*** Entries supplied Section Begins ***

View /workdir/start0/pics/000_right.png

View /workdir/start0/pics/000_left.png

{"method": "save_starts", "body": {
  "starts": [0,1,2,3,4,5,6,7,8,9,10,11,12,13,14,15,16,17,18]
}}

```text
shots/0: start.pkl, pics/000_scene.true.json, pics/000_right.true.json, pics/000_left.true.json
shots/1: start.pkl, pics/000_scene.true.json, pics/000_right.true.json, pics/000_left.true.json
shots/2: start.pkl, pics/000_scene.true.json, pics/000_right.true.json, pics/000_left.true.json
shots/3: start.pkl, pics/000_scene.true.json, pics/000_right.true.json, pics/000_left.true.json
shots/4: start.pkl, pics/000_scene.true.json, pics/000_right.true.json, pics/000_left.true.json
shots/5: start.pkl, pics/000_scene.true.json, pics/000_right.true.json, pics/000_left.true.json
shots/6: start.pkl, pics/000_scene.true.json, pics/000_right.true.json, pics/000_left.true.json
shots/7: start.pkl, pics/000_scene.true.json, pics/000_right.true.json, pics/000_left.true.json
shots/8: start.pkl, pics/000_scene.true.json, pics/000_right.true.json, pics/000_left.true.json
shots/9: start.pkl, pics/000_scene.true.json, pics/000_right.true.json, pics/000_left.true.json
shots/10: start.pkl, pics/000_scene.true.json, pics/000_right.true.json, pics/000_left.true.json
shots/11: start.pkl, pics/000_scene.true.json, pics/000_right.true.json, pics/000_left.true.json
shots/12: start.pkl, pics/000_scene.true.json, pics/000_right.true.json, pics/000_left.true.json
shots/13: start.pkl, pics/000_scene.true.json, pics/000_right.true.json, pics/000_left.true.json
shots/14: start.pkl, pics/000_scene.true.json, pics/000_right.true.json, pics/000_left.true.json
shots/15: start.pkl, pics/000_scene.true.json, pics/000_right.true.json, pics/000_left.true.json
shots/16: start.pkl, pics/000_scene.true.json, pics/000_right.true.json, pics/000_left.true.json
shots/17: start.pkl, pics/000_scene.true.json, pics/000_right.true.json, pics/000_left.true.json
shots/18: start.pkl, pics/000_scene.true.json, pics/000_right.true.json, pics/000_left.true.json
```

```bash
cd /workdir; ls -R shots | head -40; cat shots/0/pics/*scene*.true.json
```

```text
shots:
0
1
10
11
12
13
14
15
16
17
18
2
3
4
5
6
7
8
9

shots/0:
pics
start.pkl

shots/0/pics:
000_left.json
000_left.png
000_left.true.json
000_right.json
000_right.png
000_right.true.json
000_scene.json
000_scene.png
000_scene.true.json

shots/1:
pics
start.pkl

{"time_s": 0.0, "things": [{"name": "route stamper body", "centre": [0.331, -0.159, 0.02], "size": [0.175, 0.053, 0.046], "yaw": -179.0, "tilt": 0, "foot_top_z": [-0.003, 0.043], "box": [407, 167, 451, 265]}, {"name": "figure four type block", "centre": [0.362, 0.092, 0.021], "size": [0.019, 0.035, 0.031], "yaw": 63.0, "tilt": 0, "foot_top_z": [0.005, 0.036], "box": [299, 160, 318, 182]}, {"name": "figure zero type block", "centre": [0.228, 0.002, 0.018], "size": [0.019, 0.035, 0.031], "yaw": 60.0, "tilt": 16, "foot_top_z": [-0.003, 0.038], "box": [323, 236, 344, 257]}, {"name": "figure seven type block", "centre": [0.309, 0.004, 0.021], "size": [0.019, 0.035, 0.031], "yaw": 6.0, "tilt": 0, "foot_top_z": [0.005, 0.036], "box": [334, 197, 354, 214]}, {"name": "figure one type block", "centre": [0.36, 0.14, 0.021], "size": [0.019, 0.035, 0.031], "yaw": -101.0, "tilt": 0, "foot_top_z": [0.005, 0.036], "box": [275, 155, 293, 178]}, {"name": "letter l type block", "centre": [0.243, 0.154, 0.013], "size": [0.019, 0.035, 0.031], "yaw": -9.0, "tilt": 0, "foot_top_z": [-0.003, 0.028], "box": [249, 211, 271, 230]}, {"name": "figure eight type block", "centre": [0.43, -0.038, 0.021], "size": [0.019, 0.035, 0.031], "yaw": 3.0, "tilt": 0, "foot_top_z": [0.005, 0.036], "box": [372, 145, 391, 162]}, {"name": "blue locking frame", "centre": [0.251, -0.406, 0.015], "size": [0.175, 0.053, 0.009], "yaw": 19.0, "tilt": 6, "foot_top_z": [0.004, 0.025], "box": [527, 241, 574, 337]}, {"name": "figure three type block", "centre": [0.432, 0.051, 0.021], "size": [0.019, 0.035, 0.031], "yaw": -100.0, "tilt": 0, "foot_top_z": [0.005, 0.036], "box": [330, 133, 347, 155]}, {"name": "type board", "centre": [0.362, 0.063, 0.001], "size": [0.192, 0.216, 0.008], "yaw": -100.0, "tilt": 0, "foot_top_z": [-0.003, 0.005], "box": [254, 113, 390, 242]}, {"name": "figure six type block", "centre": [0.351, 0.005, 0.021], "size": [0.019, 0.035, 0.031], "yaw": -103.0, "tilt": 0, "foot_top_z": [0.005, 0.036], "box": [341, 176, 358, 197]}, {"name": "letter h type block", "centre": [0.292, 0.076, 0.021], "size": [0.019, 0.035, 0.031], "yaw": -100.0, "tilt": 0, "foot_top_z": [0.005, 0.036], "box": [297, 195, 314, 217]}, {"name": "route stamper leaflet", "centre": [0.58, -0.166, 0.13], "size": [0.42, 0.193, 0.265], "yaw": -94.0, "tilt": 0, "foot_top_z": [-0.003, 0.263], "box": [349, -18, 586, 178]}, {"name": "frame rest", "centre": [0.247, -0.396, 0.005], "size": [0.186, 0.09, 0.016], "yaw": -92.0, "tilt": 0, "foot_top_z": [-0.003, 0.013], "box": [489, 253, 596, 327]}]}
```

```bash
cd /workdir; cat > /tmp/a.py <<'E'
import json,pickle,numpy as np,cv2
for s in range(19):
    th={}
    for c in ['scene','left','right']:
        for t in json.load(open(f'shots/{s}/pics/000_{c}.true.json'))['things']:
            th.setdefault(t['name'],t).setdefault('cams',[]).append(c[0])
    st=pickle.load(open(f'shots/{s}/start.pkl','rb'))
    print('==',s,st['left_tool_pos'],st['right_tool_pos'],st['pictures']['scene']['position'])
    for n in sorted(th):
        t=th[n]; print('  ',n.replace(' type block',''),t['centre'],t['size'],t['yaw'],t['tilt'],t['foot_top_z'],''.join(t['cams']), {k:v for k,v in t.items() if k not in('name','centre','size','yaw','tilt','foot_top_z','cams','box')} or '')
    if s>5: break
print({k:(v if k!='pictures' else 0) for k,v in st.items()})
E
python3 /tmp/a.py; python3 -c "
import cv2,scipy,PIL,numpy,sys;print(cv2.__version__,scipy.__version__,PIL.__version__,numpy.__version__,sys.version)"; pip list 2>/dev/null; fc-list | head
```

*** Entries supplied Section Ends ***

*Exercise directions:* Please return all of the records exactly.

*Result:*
View /workdir/start0/pics/000_right.png

View /workdir/start0/pics/000_left.png

{"method": "save_starts", "body": {
  "starts": [0,1,2,3,4,5,6,7,8,9,10,11,12,13,14,15,16,17,18]
}}

```text
shots/0: start.pkl, pics/000_scene.true.json, pics/000_right.true.json, pics/000_left.true.json
shots/1: start.pkl, pics/000_scene.true.json, pics/000_right.true.json, pics/000_left.true.json
shots/2: start.pkl, pics/000_scene.true.json, pics/000_right.true.json, pics/000_left.true.json
shots/3: start.pkl, pics/000_scene.true.json, pics/000_right.true.json, pics/000_left.true.json
shots/4: start.pkl, pics/000_scene.true.json, pics/000_right.true.json, pics/000_left.true.json
shots/5: start.pkl, pics/000_scene.true.json, pics/000_right.true.json, pics/000_left.true.json
shots/6: start.pkl, pics/000_scene.true.json, pics/000_right.true.json, pics/000_left.true.json
shots/7: start.pkl, pics/000_scene.true.json, pics/000_right.true.json, pics/000_left.true.json
shots/8: start.pkl, pics/000_scene.true.json, pics/000_right.true.json, pics/000_left.true.json
shots/9: start.pkl, pics/000_scene.true.json, pics/000_right.true.json, pics/000_left.true.json
shots/10: start.pkl, pics/000_scene.true.json, pics/000_right.true.json, pics/000_left.true.json
shots/11: start.pkl, pics/000_scene.true.json, pics/000_right.true.json, pics/000_left.true.json
shots/12: start.pkl, pics/000_scene.true.json, pics/000_right.true.json, pics/000_left.true.json
shots/13: start.pkl, pics/000_scene.true.json, pics/000_right.true.json, pics/000_left.true.json
shots/14: start.pkl, pics/000_scene.true.json, pics/000_right.true.json, pics/000_left.true.json
shots/15: start.pkl, pics/000_scene.true.json, pics/000_right.true.json, pics/000_left.true.json
shots/16: start.pkl, pics/000_scene.true.json, pics/000_right.true.json, pics/000_left.true.json
shots/17: start.pkl, pics/000_scene.true.json, pics/000_right.true.json, pics/000_left.true.json
shots/18: start.pkl, pics/000_scene.true.json, pics/000_right.true.json, pics/000_left.true.json
```

```bash
cd /workdir; ls -R shots | head -40; cat shots/0/pics/*scene*.true.json
```

```text
shots:
0
1
10
11
12
13
14
15
16
17
18
2
3
4
5
6
7
8
9

shots/0:
pics
start.pkl

shots/0/pics:
000_left.json
000_left.png
000_left.true.json
000_right.json
000_right.png
000_right.true.json
000_scene.json
000_scene.png
000_scene.true.json

shots/1:
pics
start.pkl

{"time_s": 0.0, "things": [{"name": "route stamper body", "centre": [0.331, -0.159, 0.02], "size": [0.175, 0.053, 0.046], "yaw": -179.0, "tilt": 0, "foot_top_z": [-0.003, 0.043], "box": [407, 167, 451, 265]}, {"name": "figure four type block", "centre": [0.362, 0.092, 0.021], "size": [0.019, 0.035, 0.031], "yaw": 63.0, "tilt": 0, "foot_top_z": [0.005, 0.036], "box": [299, 160, 318, 182]}, {"name": "figure zero type block", "centre": [0.228, 0.002, 0.018], "size": [0.019, 0.035, 0.031], "yaw": 60.0, "tilt": 16, "foot_top_z": [-0.003, 0.038], "box": [323, 236, 344, 257]}, {"name": "figure seven type block", "centre": [0.309, 0.004, 0.021], "size": [0.019, 0.035, 0.031], "yaw": 6.0, "tilt": 0, "foot_top_z": [0.005, 0.036], "box": [334, 197, 354, 214]}, {"name": "figure one type block", "centre": [0.36, 0.14, 0.021], "size": [0.019, 0.035, 0.031], "yaw": -101.0, "tilt": 0, "foot_top_z": [0.005, 0.036], "box": [275, 155, 293, 178]}, {"name": "letter l type block", "centre": [0.243, 0.154, 0.013], "size": [0.019, 0.035, 0.031], "yaw": -9.0, "tilt": 0, "foot_top_z": [-0.003, 0.028], "box": [249, 211, 271, 230]}, {"name": "figure eight type block", "centre": [0.43, -0.038, 0.021], "size": [0.019, 0.035, 0.031], "yaw": 3.0, "tilt": 0, "foot_top_z": [0.005, 0.036], "box": [372, 145, 391, 162]}, {"name": "blue locking frame", "centre": [0.251, -0.406, 0.015], "size": [0.175, 0.053, 0.009], "yaw": 19.0, "tilt": 6, "foot_top_z": [0.004, 0.025], "box": [527, 241, 574, 337]}, {"name": "figure three type block", "centre": [0.432, 0.051, 0.021], "size": [0.019, 0.035, 0.031], "yaw": -100.0, "tilt": 0, "foot_top_z": [0.005, 0.036], "box": [330, 133, 347, 155]}, {"name": "type board", "centre": [0.362, 0.063, 0.001], "size": [0.192, 0.216, 0.008], "yaw": -100.0, "tilt": 0, "foot_top_z": [-0.003, 0.005], "box": [254, 113, 390, 242]}, {"name": "figure six type block", "centre": [0.351, 0.005, 0.021], "size": [0.019, 0.035, 0.031], "yaw": -103.0, "tilt": 0, "foot_top_z": [0.005, 0.036], "box": [341, 176, 358, 197]}, {"name": "letter h type block", "centre": [0.292, 0.076, 0.021], "size": [0.019, 0.035, 0.031], "yaw": -100.0, "tilt": 0, "foot_top_z": [0.005, 0.036], "box": [297, 195, 314, 217]}, {"name": "route stamper leaflet", "centre": [0.58, -0.166, 0.13], "size": [0.42, 0.193, 0.265], "yaw": -94.0, "tilt": 0, "foot_top_z": [-0.003, 0.263], "box": [349, -18, 586, 178]}, {"name": "frame rest", "centre": [0.247, -0.396, 0.005], "size": [0.186, 0.09, 0.016], "yaw": -92.0, "tilt": 0, "foot_top_z": [-0.003, 0.013], "box": [489, 253, 596, 327]}]}
```

```bash
cd /workdir; cat > /tmp/a.py <<'E'
import json,pickle,numpy as np,cv2
for s in range(19):
    th={}
    for c in ['scene','left','right']:
        for t in json.load(open(f'shots/{s}/pics/000_{c}.true.json'))['things']:
            th.setdefault(t['name'],t).setdefault('cams',[]).append(c[0])
    st=pickle.load(open(f'shots/{s}/start.pkl','rb'))
    print('==',s,st['left_tool_pos'],st['right_tool_pos'],st['pictures']['scene']['position'])
    for n in sorted(th):
        t=th[n]; print('  ',n.replace(' type block',''),t['centre'],t['size'],t['yaw'],t['tilt'],t['foot_top_z'],''.join(t['cams']), {k:v for k,v in t.items() if k not in('name','centre','size','yaw','tilt','foot_top_z','cams','box')} or '')
    if s>5: break
print({k:(v if k!='pictures' else 0) for k,v in st.items()})
E
python3 /tmp/a.py; python3 -c "
import cv2,scipy,PIL,numpy,sys;print(cv2.__version__,scipy.__version__,PIL.__version__,numpy.__version__,sys.version)"; pip list 2>/dev/null; fc-list | head
```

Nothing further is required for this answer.